PARECER


Processo: R-2605/06
Área: A2


Assunto: Consumo. Televisão. Transmissões televisivas do Campeonato do Mundo de Futebol 2006. Codificação do canal M6.


1. O processo em referência foi aberto para apreciação de diversas queixas dirigidas ao Provedor de Justiça a propósito da decisão tomada pela empresa CATVP-TV Cabo Portugal, SA (TV Cabo) no sentido de cortar o sinal de retransmissão do canal da estação por cabo francesa M6, sempre que decorria a transmissão de jogos do Campeonato do Mundo de Futebol 2006.



2. A situação em causa levou a numerosos protestos contra o referido operador (1), que, de acordo com os queixosos, estaria contratualmente obrigado a assegurar o acesso integral ao canal M6 – canal que actualmente integra o pacote de estações de sinal aberto disponibilizado pela TV Cabo (2) – ou, pelo menos, a avisar atempadamente os assinantes da restrição em causa.

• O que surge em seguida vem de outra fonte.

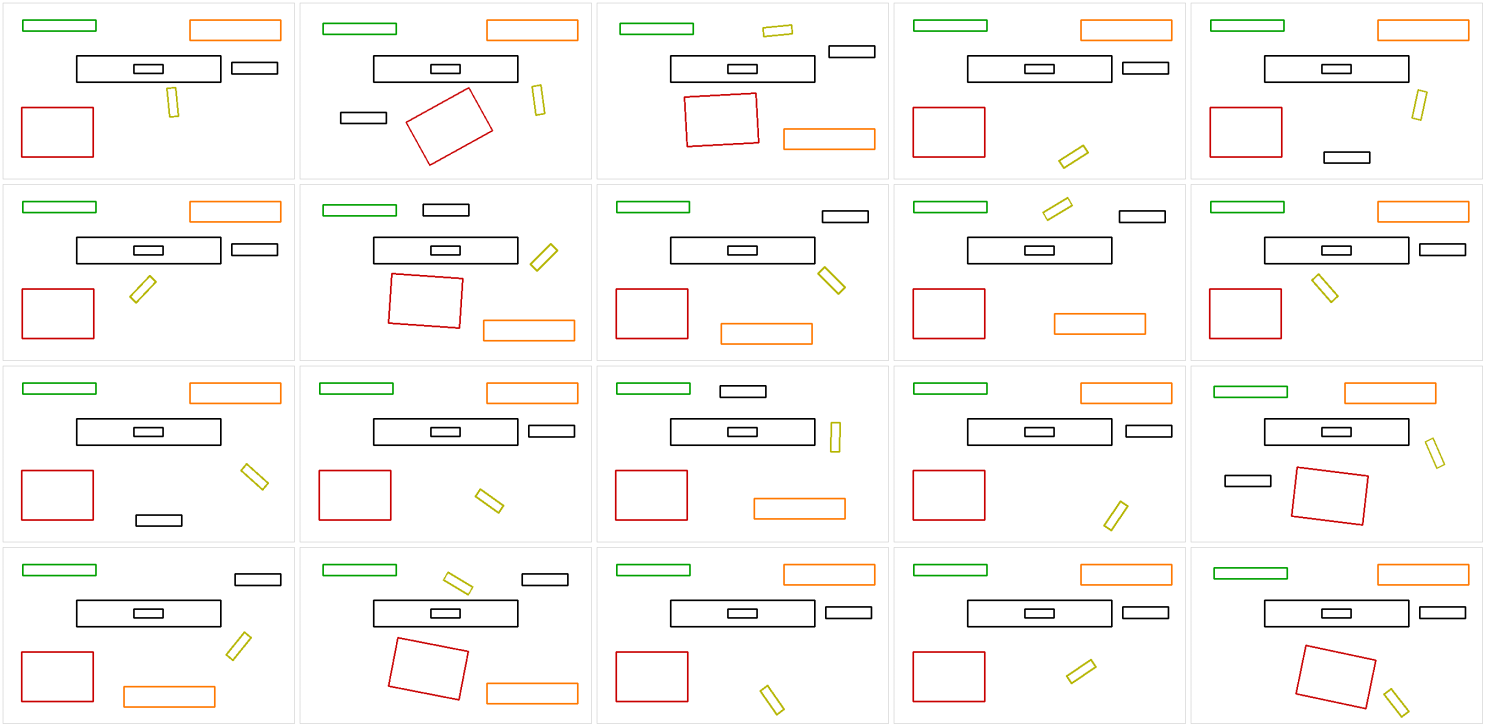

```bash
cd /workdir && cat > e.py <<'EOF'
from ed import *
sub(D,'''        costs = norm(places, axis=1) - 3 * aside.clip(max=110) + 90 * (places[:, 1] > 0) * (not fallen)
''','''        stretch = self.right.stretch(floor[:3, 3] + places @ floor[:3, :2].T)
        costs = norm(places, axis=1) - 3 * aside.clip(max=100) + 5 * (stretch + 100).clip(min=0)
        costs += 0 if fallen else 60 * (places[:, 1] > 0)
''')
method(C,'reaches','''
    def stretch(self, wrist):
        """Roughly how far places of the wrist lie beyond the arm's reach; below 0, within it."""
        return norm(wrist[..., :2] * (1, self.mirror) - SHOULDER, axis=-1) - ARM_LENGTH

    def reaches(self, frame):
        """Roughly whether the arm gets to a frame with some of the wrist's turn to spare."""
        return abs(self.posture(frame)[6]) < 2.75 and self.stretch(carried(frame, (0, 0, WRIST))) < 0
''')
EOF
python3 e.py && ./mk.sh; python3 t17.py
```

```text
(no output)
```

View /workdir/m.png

3. Concluída a apreciação das queixas recebidas, bem como de vários outros elementos entretanto recolhidos por este órgão do Estado, cabe salientar o seguinte:




a) Como já se verificou no âmbito da instrução do processo R-2292/06 (A2) (3), os direitos exclusivos de transmissão televisiva para o território nacional relativos à totalidade dos jogos do Campeonato do Mundo FIFA 2006 foram adquiridos pela Sport TV Portugal, S.A. (Sport TV) à empresa suíça Infront Sports & Media;



b) Conforme se observa no respectivo site, a Sport TV é um canal de televisão codificado que se dedica à transmissão, em directo e exclusivo, de eventos desportivos de alta competição;



c) Na sequência desta aquisição, a Sport TV veio a facultar o acesso de outros operadores nacionais de televisão a alguns destes direitos, designadamente à SIC – que adquiriu os direitos exclusivos de transmissão em sinal aberto de 13 jogos (4) – e à RTP – que adquiriu os direitos exclusivos de transmissão em sinal aberto dos resumos alargados de todos os jogos do campeonato;



d) O procedimento descrito na alínea precedente traduz o cumprimento pela Sport TV do disposto no n.º 2 do art.º 28.º da Lei da Televisão (Lei n.º 32/2003, de 22 de Agosto), o qual, visando salvaguardar o acesso televisivo da generalidade da população a acontecimentos de maior relevo social, impõe aos operadores de televisão que emitem em regime de acesso condicionado a obrigatoriedade de, relativamente a acontecimentos que sejam qualificados de interesse generalizado do público, ceder os respectivos direitos exclusivos aos operadores que, emitindo por via hertziana terrestre, com cobertura nacional e acesso não condicionado, estejam interessados na sua transmissão (5);



e) Como é do domínio público (6), tratando-se de direitos de transmissão apenas para o território português, não podem os operadores nacionais (Sport TV, SIC e RTP) transmitir qualquer jogo ou resumo no seu sinal internacional, sob pena de estarem a colidir com os direitos de transmissão adquiridos pelas estações de outros países (de acordo com o veiculado na imprensa, tais direitos foram adquiridos por operadores de mais de 150 países);



f) Em contrapartida, não podem também aos operadores estrangeiros que tenham adquirido os direitos de transmissão para os seus países (como é o caso do M6 em França, da RAI em Itália e da ARD, ZDF e RTL na Alemanha) emitir os jogos ou resumos em causa no território português;



g) Nestas circunstâncias, não surpreende que, perante a difusão em sinal aberto do segundo jogo realizado no dia 9 de Junho (Polónia-Equador), data em que teve início a competição, a Sport TV, na defesa dos seus direitos – estamos no campo dos direitos de autor e conexos – haja prontamente reagido junto da FIFA, com a subsequente codificação do canal M6 desde o segundo dia da competição.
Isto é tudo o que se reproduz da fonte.